Voilà typiquement le genre de film qui ne parlera pas forcément à tout le monde mais auquel j'ai totalement adhéré et que j'aime qualifier de "grand petit film".
Il suit Nour, qui a émigré clandestinement à Marseille, au début des années 90, sur une période de dix ans. À la fois un récit d'apprentissage et une chronique de l’exil qui raconte l’errance, la débrouille, la peur de l’expulsion, mais aussi les moments de tristesse et de joie, de découragement et d’espoir, au fil des rencontres...
L'ensemble est intelligemment découpé en cinq actes, avec des ellipses de deux ans entre chaque, donnant ainsi constamment du souffle au récit. Si sa première partie, ultra réaliste sur les conditions de vie des immigrés clandestins, revêt des allures de documentaire, le film prend ensuite un virage beaucoup plus romanesque jusqu'à se transformer en mélodrame.
Un récit au charme désuet indéniable qui frappe par sa pudeur et son élégance, le tout teinté en permanence d'une forme de tristesse, renforcée notamment par l'omniprésence de la musique raï, aux accents aussi festifs que mélancoliques, et qui nous rappelle la portée sentimentale et le pouvoir réconfortant de la musique. Un sentiment également évoqué par l'un des personnages lors de l'épilogue : "Les riches fuient la tristesse, nous on l'aime et on apprend à vivre avec".
Le film est remarquablement interprété. Le magnétisme et la classe d'Anna Mouglalis irradient le film d'un bout à l'autre. Grégoire Colin incarne le personnage atypique de Serge, avec un physique et un look tout droit sortis du cinéma de Kaurimäski. Ayou Gretaa, sombre et solaire à la fois, est parfait pour illustrer ce mélange de fragilité et de force, et la quasi impossibilité pour ces migrants qui abandonnent tout dans l'espoir d'une vie meilleure pour eux et pour les leurs, à trouver une forme de sérénité. Les relations qui se nouent entre les trois protagonistes sont complexes, bien loin des stéréotypes et frappent par leur liberté.
Avec ce deuxième long métrage, Saïd Hamich prouve qu'il est possible, même avec des moyens modestes, de réaliser une oeuvre puissante, un magnifique roman sur l'exil.
Il y 7 ans, le réalisateur franco-marocain Saïd Hamich avait fait naître de belles promesses avec "Retour à Bollène", son premier long métrage, un film qui, malgré sa brièveté (67 minutes), regorgeait de moments très forts. On ne peut qu'être déçu à la vision de "La mer au loin", son 2ème long métrage, un film qui, bien que beaucoup plus long (près de 2 heures), présente beaucoup moins de moments forts, un film dont le récit donne souvent l'impression de tourner en rond.

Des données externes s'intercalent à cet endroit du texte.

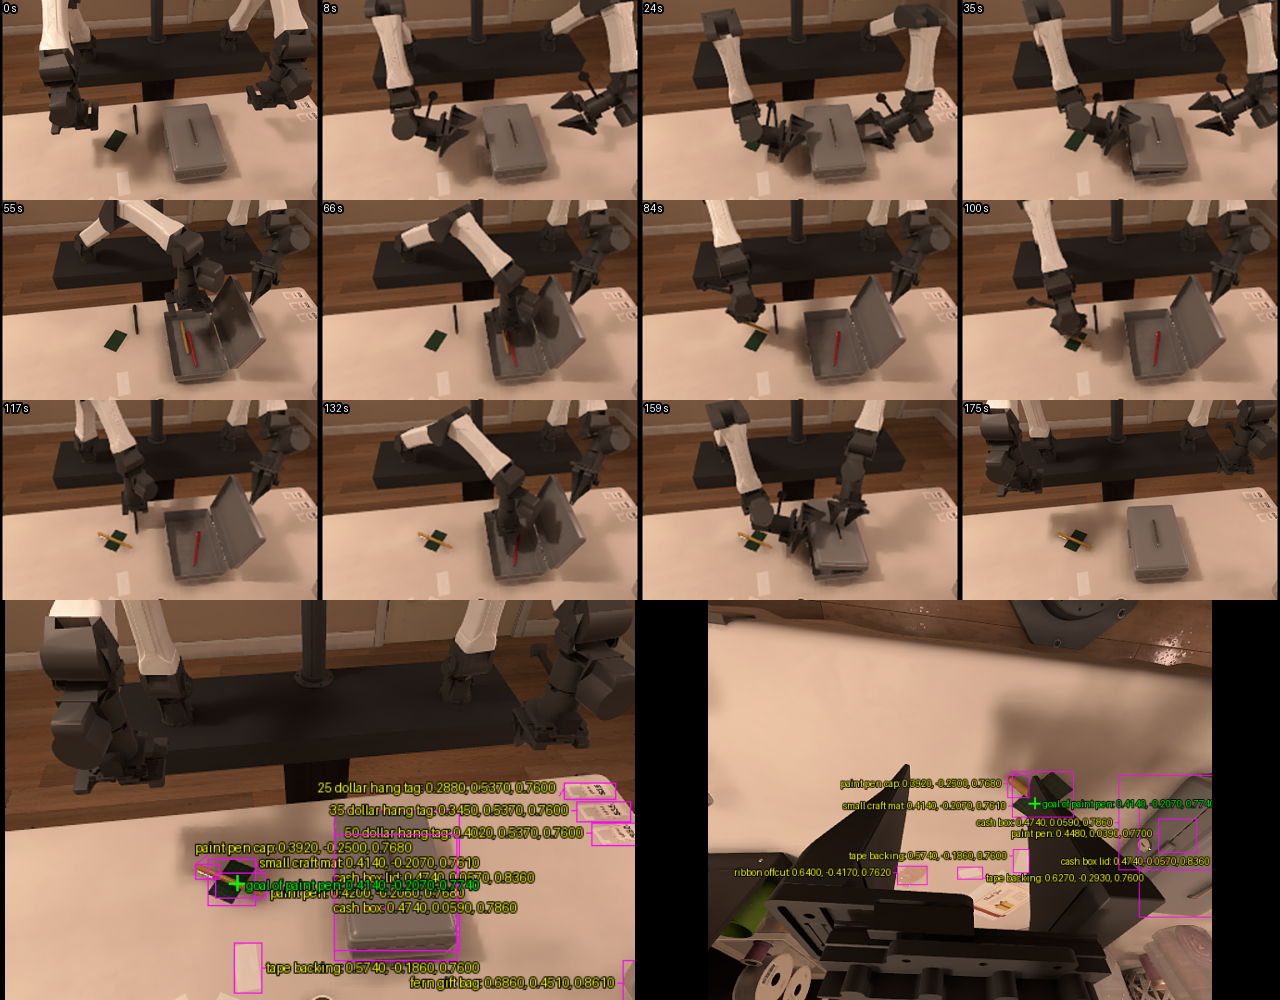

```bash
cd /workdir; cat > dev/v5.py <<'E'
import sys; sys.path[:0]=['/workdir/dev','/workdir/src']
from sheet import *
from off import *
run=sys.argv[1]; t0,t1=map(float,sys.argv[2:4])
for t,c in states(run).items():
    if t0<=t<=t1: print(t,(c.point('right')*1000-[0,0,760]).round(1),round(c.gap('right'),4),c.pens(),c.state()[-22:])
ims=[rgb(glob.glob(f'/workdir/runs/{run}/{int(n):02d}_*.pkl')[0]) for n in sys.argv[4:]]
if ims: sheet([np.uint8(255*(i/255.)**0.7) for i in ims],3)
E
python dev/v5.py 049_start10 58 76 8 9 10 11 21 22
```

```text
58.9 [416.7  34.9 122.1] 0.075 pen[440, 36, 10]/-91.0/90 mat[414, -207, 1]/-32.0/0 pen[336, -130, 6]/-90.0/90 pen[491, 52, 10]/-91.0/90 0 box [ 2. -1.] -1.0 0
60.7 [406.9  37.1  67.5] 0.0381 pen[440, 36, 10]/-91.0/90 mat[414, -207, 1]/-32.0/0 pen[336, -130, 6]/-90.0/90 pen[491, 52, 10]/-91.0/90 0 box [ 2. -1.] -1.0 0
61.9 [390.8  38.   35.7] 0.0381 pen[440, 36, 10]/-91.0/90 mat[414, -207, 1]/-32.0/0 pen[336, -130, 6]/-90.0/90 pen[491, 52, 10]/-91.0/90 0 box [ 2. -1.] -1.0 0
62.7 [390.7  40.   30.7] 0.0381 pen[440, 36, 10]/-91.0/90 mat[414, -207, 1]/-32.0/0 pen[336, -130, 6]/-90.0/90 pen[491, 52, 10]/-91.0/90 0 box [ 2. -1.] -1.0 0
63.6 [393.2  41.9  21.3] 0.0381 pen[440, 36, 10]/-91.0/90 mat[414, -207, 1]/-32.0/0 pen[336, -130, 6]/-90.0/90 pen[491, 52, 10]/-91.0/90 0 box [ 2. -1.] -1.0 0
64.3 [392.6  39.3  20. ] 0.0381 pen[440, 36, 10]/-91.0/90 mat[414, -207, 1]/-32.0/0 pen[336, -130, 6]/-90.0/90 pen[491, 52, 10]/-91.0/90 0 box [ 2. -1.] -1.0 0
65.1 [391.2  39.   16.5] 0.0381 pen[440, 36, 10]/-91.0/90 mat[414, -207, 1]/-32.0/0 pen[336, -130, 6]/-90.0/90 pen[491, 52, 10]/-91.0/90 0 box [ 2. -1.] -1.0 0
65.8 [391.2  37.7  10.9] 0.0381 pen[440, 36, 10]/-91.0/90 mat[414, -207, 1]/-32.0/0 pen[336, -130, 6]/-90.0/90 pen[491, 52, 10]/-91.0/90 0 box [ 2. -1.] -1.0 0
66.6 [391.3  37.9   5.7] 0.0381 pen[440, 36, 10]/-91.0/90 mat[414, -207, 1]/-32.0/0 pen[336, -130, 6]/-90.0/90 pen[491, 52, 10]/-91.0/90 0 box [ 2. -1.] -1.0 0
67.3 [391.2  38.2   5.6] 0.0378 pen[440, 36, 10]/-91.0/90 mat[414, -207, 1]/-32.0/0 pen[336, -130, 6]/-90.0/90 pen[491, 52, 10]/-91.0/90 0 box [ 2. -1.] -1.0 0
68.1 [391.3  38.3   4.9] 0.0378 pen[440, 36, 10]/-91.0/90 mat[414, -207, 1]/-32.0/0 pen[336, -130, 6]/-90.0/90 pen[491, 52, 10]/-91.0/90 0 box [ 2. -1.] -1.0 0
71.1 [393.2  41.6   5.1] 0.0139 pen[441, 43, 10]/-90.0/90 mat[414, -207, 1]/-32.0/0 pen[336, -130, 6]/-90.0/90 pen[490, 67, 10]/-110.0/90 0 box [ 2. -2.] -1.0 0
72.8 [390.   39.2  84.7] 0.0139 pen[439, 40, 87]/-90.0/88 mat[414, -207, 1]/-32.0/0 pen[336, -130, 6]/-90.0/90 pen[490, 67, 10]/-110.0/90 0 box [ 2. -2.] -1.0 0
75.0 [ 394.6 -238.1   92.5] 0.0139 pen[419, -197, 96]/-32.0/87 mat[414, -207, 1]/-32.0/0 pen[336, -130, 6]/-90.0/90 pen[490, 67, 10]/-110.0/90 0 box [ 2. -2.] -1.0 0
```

Le réalisateur a souhaité ajouter une dimension romanesque à laquelle il est difficile de croire à la peinture, très réaliste, des difficultés liées à l'exil. Malheureusement, la mayonnaise ne prend pas. C'est à Marseille que se déroule la plus grande partie de l'action, mais c'est un court épisode qui se passe dans le nord-est du Maroc, à Oujda et à Saïdia, qui représente le sommet du film. La période prise en compte, 1990/1999 est celle où le RaÏ, musique née en Oranie, a rencontré un succès international : on en entend pas mal dans le film. Finalement, c'est dans la photographie due à Tom Harari, le frère d'Arthur et le beau-frère de Justin Triet, que réside la qualité principale du film.
Un des meilleurs films vus récemment. Histoire originale, acteurs excellents. Un marocain sans papiers, un couple anticonformiste. J’ai particulièrement aimé Grégoire Colin.
On suit Nour et son arrivé dans la France de 1990 dans un Marseille chaleureux, bigarré, ou tout les coups sont possibles, les mauvais d'abord, les bon ensuite, ou l'on finit par trouver une famille de substitution. C'est un film à plusieurs niveaux d'émotion, sur l'exil, l'errance, la solidarité. Les nombreux seconds rôles apportent de la densité, ce ne sont pas toujours ceux qu'on pense qui vous viennent en aide, le film balance dans un clair-obscur de ses personnages et de son voyage. Le film a une portée romanesque, étalé sur une durée de 10 ans. Le final à quelque chose de fort touchant lorsque le heros revient sur ses terres. Les acteurs sont très bon avec une mention pour Grégoire Colin, grand acteur trop méconnu du grand public, sans oublier le magnétisme d'Anna Mougladis
Un film émouvant sur l'exil, servi par des acteurs formidables et une bande-son au firmament du rai. Un scénario romanesque en trois chapitres et un épilogue, des personnages appréhendés dans leur complexité, des dialogues justes et fluides. Il a tout d'un grand film. À voir et revoir.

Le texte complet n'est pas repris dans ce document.